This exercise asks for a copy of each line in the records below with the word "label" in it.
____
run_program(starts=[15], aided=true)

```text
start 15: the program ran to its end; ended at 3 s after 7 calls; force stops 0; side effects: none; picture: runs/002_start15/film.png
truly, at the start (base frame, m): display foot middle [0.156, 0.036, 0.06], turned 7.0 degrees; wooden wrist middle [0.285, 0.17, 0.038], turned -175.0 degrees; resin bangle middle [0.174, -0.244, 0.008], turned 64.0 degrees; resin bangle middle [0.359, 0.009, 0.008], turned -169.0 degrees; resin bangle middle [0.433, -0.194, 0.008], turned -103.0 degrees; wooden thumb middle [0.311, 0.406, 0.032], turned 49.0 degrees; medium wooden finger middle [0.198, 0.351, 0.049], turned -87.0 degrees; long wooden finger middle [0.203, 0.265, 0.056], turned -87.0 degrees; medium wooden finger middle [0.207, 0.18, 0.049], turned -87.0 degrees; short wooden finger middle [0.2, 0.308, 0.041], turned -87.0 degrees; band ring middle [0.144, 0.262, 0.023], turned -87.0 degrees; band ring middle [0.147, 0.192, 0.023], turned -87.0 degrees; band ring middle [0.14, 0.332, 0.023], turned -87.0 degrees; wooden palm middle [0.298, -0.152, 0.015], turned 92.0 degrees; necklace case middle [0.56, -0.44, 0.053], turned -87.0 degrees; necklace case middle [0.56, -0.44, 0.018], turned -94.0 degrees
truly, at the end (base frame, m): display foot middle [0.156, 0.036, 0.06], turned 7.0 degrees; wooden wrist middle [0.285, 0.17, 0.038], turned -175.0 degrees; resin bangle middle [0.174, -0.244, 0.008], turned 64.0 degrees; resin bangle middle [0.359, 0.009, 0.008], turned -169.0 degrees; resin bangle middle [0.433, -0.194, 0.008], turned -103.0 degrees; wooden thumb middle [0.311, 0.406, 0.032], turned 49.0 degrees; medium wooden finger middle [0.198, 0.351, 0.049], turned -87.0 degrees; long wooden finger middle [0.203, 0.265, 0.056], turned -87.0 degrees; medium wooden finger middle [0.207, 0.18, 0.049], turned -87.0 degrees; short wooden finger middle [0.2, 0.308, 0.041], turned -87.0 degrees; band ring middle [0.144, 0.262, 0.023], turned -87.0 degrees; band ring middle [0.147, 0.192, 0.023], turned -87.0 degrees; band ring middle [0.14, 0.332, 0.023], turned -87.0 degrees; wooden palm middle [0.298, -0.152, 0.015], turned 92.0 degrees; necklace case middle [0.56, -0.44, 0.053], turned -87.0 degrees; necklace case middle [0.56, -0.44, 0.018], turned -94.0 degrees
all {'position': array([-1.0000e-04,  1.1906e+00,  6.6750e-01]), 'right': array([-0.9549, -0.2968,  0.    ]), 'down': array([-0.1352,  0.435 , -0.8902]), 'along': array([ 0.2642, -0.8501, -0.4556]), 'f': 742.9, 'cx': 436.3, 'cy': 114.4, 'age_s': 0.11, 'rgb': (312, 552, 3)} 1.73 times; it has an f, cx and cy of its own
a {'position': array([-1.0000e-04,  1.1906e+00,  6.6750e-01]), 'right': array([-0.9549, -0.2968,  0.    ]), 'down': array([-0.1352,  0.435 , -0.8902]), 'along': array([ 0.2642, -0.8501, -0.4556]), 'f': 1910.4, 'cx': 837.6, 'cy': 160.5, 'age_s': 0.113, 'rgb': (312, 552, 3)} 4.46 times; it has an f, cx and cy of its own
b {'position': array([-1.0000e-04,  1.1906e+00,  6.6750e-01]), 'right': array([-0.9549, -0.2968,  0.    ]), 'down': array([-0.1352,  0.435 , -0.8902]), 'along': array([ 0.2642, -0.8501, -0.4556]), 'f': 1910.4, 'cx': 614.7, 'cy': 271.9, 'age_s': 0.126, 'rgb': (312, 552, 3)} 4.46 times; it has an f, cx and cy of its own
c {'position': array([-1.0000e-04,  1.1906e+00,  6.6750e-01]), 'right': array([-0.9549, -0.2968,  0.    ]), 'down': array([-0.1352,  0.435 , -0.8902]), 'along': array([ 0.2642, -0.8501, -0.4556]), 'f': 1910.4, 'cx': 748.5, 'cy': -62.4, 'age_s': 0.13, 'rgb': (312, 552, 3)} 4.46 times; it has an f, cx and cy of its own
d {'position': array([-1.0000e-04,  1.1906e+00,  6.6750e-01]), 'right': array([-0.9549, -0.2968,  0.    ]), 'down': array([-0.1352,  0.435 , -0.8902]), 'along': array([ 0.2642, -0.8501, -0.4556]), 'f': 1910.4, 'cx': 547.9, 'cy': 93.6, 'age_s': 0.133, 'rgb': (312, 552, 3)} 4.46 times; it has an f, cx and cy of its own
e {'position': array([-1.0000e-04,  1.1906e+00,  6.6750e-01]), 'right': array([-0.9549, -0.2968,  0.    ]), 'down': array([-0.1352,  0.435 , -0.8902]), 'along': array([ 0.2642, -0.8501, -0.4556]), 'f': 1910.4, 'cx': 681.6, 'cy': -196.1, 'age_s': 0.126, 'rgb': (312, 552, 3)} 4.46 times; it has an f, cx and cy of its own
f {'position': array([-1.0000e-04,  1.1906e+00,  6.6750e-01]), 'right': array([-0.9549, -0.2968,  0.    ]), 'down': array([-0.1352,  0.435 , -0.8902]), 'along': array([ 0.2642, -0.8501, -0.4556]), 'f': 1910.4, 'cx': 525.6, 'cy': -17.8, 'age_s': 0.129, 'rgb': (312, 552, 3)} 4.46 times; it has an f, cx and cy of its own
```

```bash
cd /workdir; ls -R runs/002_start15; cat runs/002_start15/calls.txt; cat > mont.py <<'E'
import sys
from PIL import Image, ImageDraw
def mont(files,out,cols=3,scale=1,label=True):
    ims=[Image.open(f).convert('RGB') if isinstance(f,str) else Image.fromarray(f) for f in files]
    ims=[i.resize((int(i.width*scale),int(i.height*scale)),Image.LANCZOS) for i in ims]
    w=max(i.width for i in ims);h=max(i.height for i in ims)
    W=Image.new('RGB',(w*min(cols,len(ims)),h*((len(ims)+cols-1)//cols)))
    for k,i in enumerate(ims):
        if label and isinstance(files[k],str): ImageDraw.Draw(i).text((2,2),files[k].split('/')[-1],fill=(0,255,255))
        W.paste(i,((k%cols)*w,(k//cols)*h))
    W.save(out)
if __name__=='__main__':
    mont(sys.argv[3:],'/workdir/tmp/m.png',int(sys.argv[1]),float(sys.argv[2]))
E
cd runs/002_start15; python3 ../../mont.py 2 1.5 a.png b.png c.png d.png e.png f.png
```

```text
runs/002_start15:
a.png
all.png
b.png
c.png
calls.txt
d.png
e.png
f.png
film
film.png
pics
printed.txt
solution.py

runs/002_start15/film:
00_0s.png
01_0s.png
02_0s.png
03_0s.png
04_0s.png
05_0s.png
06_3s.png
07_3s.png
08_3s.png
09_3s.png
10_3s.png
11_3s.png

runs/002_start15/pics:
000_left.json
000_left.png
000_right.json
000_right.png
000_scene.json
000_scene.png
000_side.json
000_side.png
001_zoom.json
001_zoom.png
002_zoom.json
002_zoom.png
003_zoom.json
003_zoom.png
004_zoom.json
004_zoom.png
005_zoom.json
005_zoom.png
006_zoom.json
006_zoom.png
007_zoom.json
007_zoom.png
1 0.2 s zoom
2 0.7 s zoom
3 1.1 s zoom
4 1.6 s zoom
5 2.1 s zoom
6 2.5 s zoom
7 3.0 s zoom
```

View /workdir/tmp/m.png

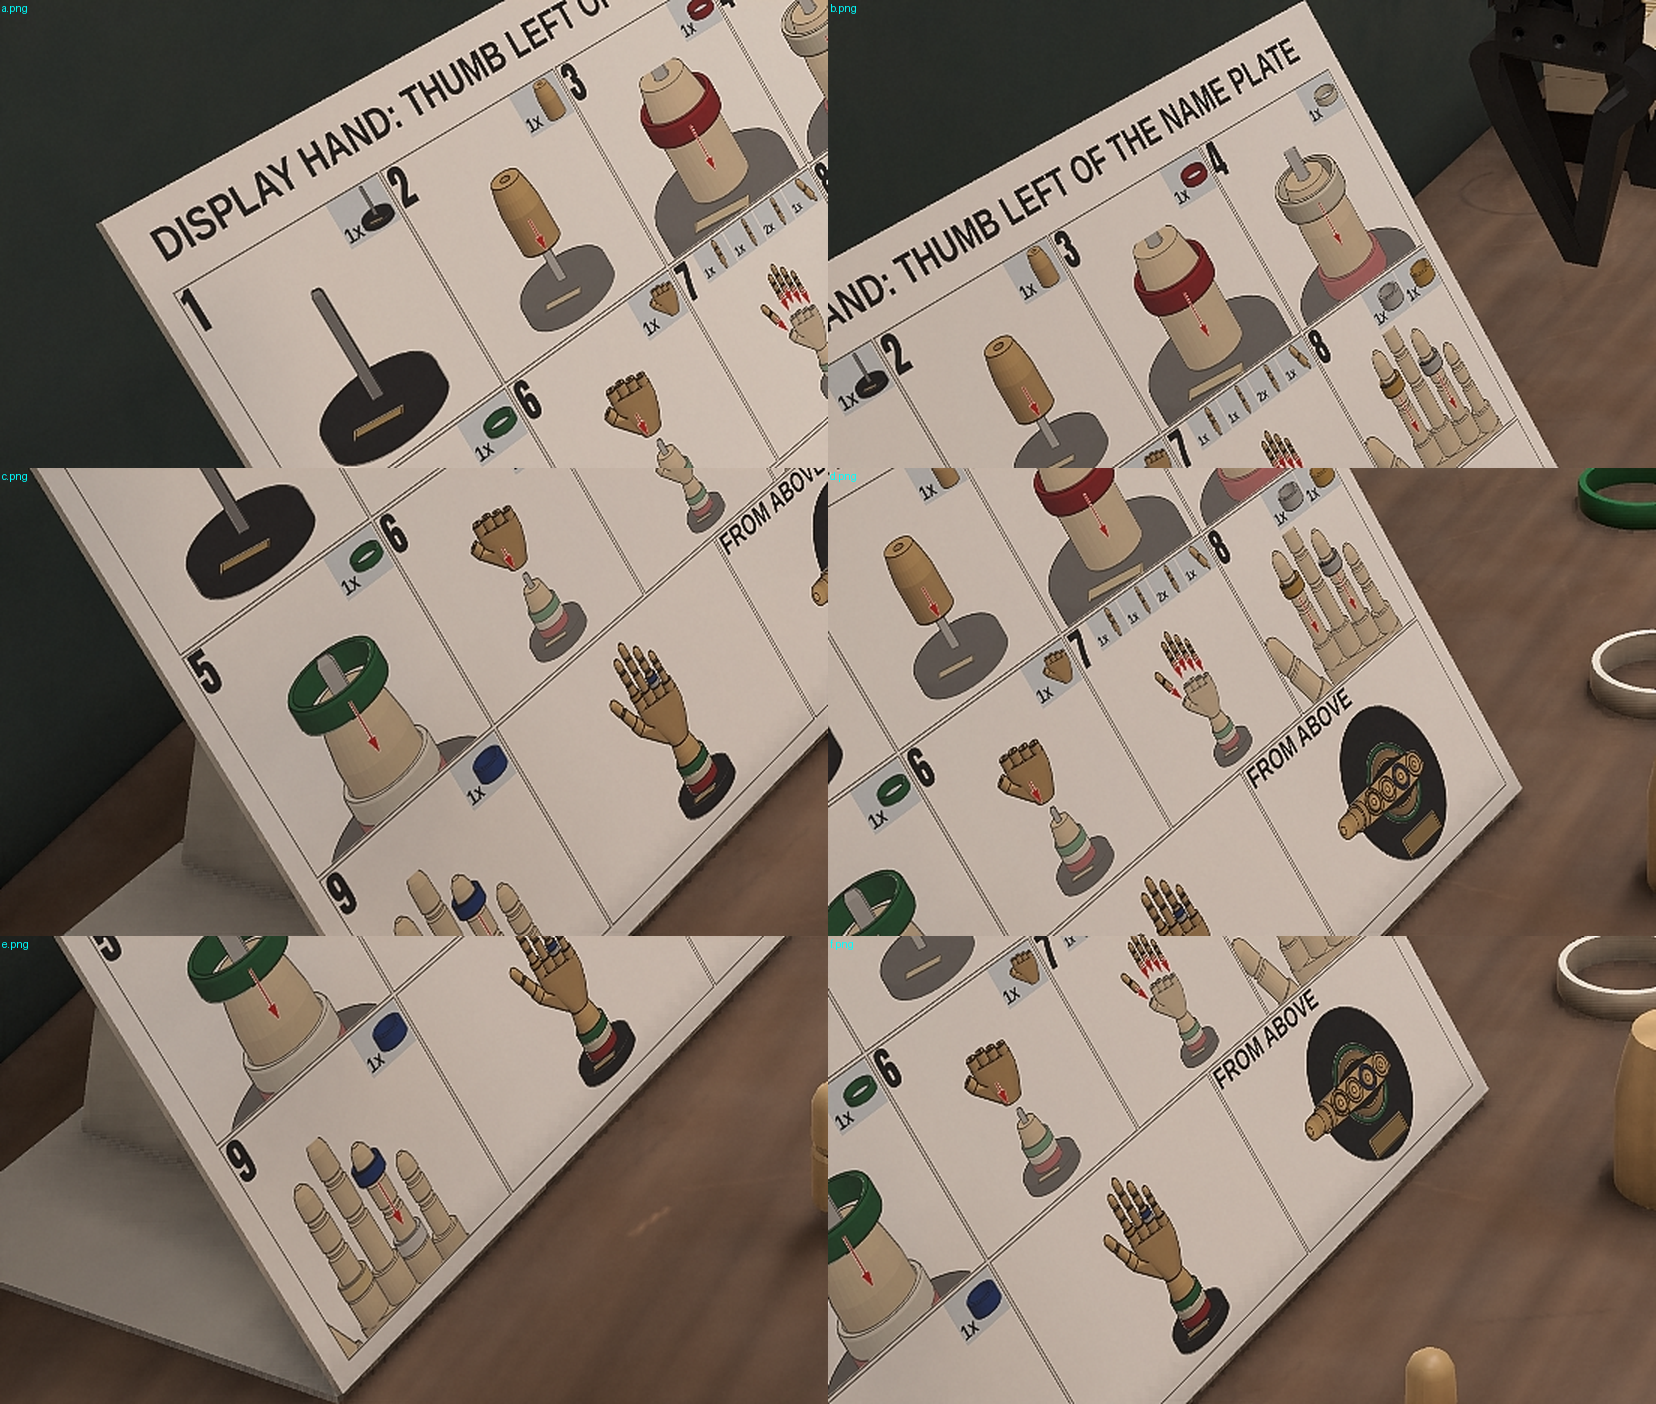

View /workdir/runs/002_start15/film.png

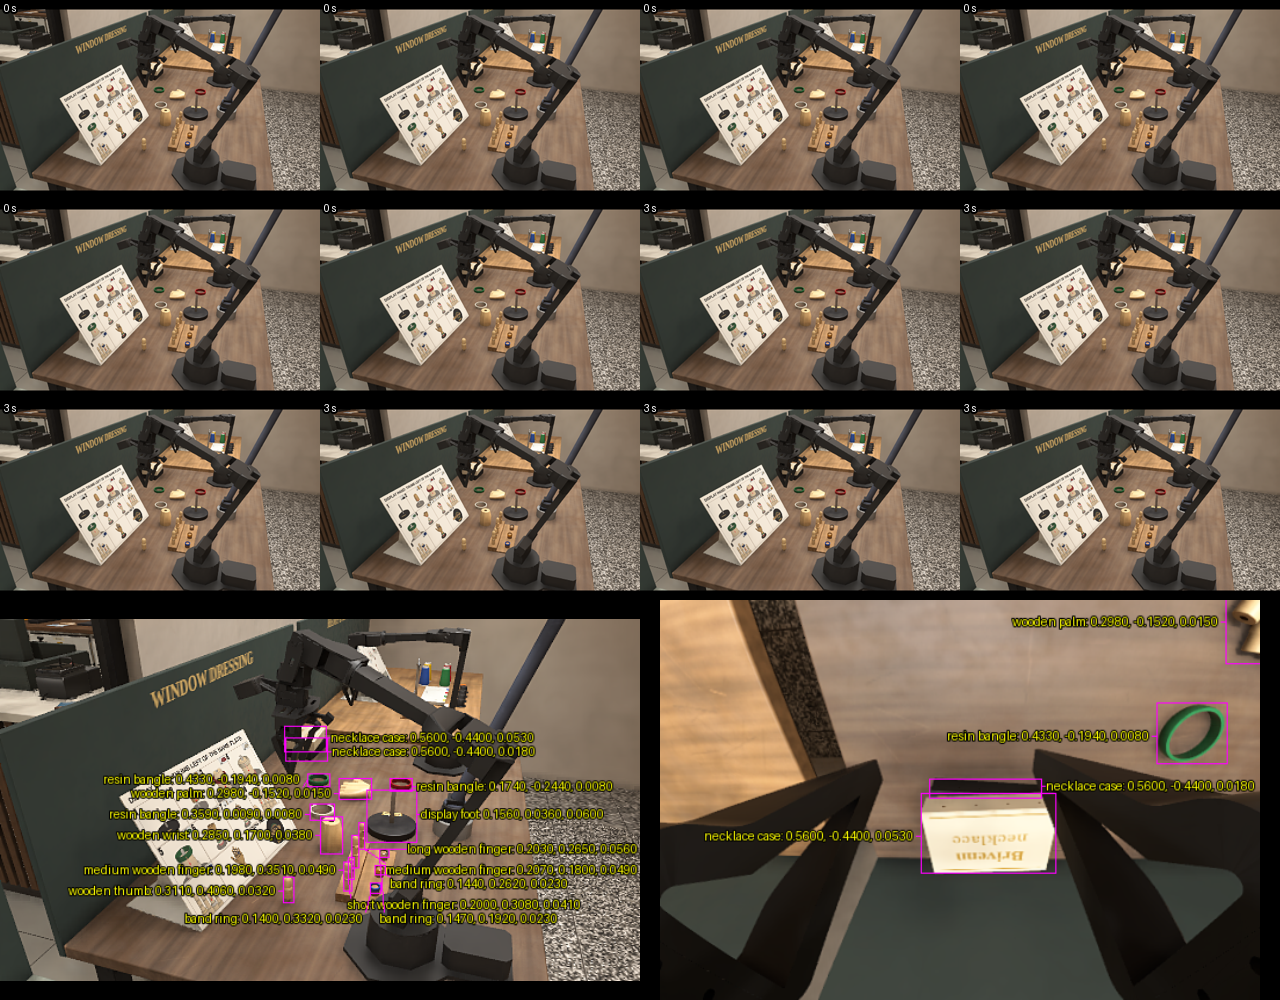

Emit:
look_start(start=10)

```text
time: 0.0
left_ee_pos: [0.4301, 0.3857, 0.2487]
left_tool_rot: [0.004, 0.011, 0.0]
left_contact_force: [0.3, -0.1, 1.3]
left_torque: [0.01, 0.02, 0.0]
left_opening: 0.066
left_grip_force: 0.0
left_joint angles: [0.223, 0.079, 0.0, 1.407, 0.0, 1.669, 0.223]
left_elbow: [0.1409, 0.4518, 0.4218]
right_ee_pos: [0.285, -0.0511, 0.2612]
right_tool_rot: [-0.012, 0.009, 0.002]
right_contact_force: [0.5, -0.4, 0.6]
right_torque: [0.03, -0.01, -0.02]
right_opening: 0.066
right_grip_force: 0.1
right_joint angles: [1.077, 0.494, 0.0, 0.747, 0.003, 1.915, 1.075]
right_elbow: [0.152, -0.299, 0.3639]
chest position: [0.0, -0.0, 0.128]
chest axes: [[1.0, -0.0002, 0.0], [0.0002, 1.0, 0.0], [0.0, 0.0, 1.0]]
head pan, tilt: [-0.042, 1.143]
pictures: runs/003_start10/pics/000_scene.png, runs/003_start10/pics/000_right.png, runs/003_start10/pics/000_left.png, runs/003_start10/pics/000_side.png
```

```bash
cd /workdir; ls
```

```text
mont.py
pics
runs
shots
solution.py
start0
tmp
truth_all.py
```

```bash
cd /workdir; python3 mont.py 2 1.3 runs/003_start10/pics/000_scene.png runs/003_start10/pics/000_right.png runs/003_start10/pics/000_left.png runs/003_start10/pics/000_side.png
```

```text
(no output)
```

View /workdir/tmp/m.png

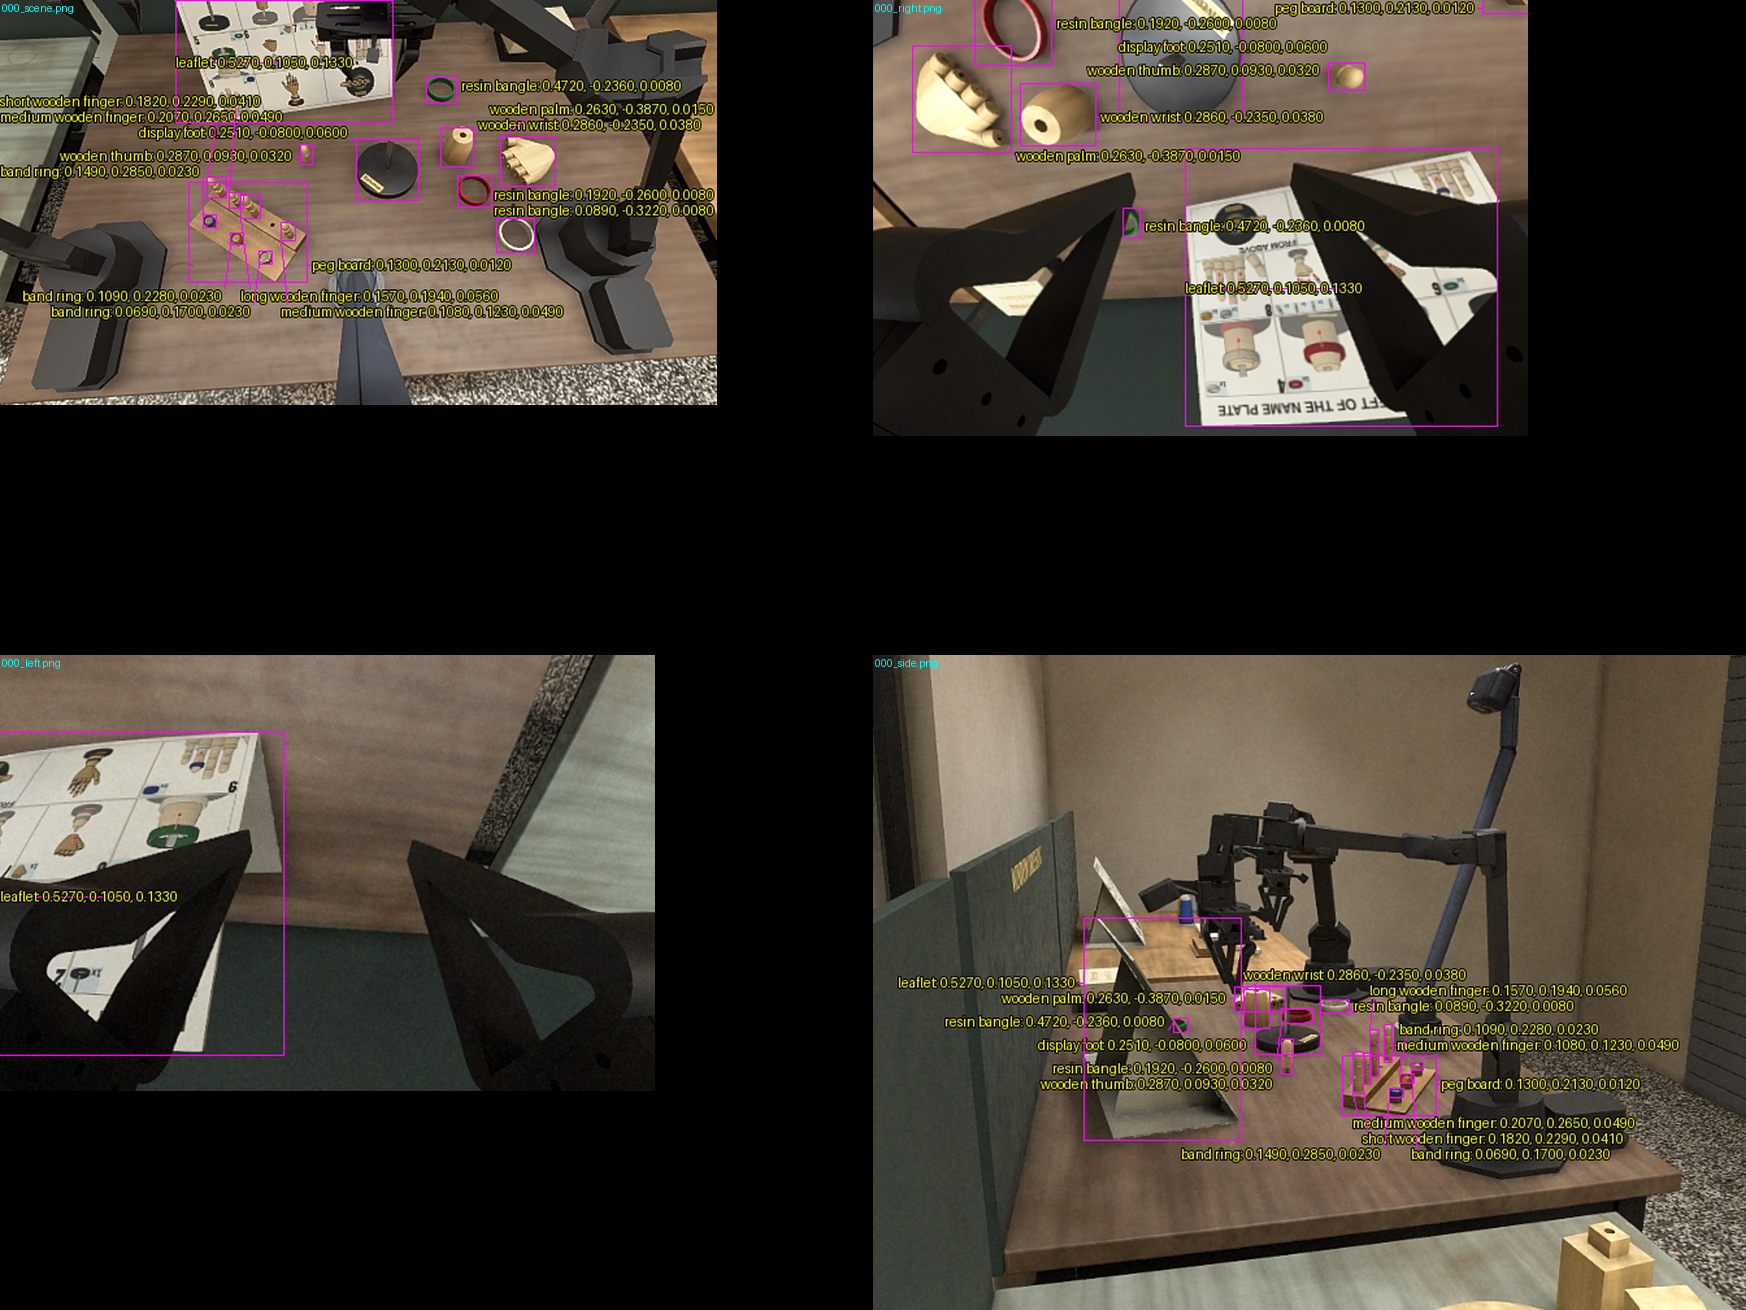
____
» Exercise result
def mont(files,out,cols=3,scale=1,label=True):
        if label and isinstance(files[k],str): ImageDraw.Draw(i).text((2,2),files[k].split('/')[-1],fill=(0,255,255))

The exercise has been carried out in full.